Carrie, despite having been out for the past half-century, was new to me. I’d never seen the film nor read the short story it’s based on, but I had culturally osmosed what I assumed were the relevant beats: teen girl, crazy religious mother, some kind of menstrually-activated psychic powers, bucket of blood at the prom. And I was right! Those are the relevant beats! In fact, they’re kind of the only beats. The experience of watching Carrie is the experience of, for 98 minutes, going “wow yeah this really was based on a short story, huh?” Crucially, the film is not bad! It’s a classic for a reason! Even things about it that read as goofy or bad to a modern eye actually made it a stronger film, in my opinion (I’m thinking particularly of the extremely obtrusive musical stings and the weird camera work — kaleidoscope effects, split screen, shaky cam for only one scene, that kind of thing. Yes, they’re heavy-handed, but they really effectively ping-pong the movie from genre to genre, allowing it to turn on a dime from melodrama to teen rom-com to religious horror, always reflecting whatever genre Carrie White believes herself to be inhabiting at any given time. The genius of this movie’s schlocky, PowerPoint-ass shots and jarring music is an essay for a different day, but seriously, I do think it’s brilliant.)

But I wouldn’t say it’s a good movie, either. The relationships between the characters receive the absolute minimum amount of fleshing out while still technically being explored; the visual climax and emotional climax of the story are not actually the same scene and are separated by a vehicular explosion that somehow defuses rather than heightens any tension that’s been built up thus far; John Travolta is there for absolutely no reason; Carrie’s mom, despite being the villain, is kind of right about female sexuality turning you into a sinful monster, or at least her beliefs are subtextually justified by the fact that she gets to die a saint’s death before the house collapses toward Hell with Carrie inside it; and instead of padding the runtime with anything new or deeper to say about the characters or the horror of Catholicism or femininity whatever, they pad it with scenes of teen boys cruising around in vintage cars and shopping for tuxedoes despite the fact that there is no reason for this movie to have any boys in it at all, really.

Carrie isn’t good. But it would be SO GOOD if it was good.

Because it has so much that it could be saying about womanhood and sin, and it refuses to say any of that, because it was made in 1976 when we were all still scared of lesbians. The first scene of the movie is a wet, naked Carrie White being symbolically assaulted with symbols of female adulthood (and therefore sexuality) by her many beautiful peers and rescued by her equally beautiful gym teacher, who first slaps her and then cradles her (still wet and naked, by the way!) in a way that really blurs the line between big sister and lover. And yet there is not a single instance of lesbianism in this movie! Not even the vaguest suggestion that a woman might desire another woman! Which is wild, because the sin of female desire is the sole thing Carrie’s crazy mom is obsessed with! She literally puts Carrie in a closet, repeatedly, whenever she feels Carrie has been sinful!

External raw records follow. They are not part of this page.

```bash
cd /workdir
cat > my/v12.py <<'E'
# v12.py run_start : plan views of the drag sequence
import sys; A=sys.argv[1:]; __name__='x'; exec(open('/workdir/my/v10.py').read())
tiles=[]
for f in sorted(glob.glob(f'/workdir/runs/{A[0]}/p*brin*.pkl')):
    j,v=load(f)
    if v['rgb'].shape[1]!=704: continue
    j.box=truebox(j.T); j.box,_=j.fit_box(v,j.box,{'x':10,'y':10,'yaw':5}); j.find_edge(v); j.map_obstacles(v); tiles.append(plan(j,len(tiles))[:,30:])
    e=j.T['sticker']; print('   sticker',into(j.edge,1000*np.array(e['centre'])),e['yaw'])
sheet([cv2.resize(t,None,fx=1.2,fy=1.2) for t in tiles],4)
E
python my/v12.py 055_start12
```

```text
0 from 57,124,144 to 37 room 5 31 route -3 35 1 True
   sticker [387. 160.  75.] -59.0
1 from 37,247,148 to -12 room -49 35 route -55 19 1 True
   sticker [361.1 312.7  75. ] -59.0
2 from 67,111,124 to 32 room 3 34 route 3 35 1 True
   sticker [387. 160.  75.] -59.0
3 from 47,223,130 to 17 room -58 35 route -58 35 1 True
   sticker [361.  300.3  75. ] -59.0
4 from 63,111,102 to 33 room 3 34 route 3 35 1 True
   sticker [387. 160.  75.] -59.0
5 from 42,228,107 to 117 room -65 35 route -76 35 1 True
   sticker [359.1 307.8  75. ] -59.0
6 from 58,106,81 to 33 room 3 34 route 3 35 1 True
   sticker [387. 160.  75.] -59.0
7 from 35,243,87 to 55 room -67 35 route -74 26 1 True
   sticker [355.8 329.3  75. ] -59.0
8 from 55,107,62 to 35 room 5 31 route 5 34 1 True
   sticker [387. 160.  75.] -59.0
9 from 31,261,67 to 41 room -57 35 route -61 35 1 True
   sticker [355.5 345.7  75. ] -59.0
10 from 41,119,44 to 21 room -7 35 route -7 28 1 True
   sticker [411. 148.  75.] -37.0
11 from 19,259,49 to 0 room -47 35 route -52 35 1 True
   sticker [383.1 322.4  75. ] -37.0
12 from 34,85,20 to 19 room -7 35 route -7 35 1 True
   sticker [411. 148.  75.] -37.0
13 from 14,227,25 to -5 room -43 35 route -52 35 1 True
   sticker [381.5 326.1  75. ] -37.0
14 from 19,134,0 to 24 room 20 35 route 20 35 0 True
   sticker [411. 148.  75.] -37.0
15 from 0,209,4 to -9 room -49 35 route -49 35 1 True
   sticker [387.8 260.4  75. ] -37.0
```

My thesis is this: Carrie would be a better movie if it was about lesbianism.

“But Gus!” I hear you say. “The movie was made in 1976! You couldn’t have lesbians back then!” Well, first of all, John Waters made Female Trouble in 1974, and second of all, it’s been 50 years so I’d say we’re more than in the clear for a gay remake, but third of all, what I’m proposing isn’t a 2020s version of this film that says lesbianism will give you psychic powers or help you kill your homophobic mom with knives or anything. I do think someone should make that movie. I’m gay, and I love being gay, and I would love a story about people who love being gay so much it gives them psychic powers that they use to kill their homophobic mom with knives. I think it would be a fun movie. I don’t, however, think that movie would be Carrie, which is why that’s not what I’m proposing.

What I’m proposing is a version of this film that could have been made in 1976, but which is about lesbianism, and therefore is good.

No longer must we suffer under the tyranny of Stephen King’s heterosexuality. No longer must we include John Travolta as a cardboard cutout to stand around and occasionally slaughter pigs while unsuccessfully pretending that he is contributing anything of substance to the film. We can fix this. We can do better. We can build a better Carrie. A Carrier, if you will. Maybe even the Carriest.

Here’s my pitch.

Carrie White, a deeply sheltered girl, gets her first period in the shower after gym class. This terrifies her — she has no idea what’s happening, since her mother has never taught her what menstruation is and the state of sex education in 1976 is an absolute travesty — and shrieks and begs the other girls for help. They, being worldly high schoolers with Farrah Fawcett haircuts and denim capris, taunt her by throwing tampons and pads at her.

Sensing this classic instance of teen miscreant cruelty from her office, gym teacher Miss Collins intervenes, putting herself between Carrie and the other girls, sending them away. She drops to her knees in the shower and slaps Carrie to bring her out of her screaming/crying fit, then lets the girl cling to her with still-bloody hands and weep into her chest. She holds Carrie. She pets Carrie’s hair.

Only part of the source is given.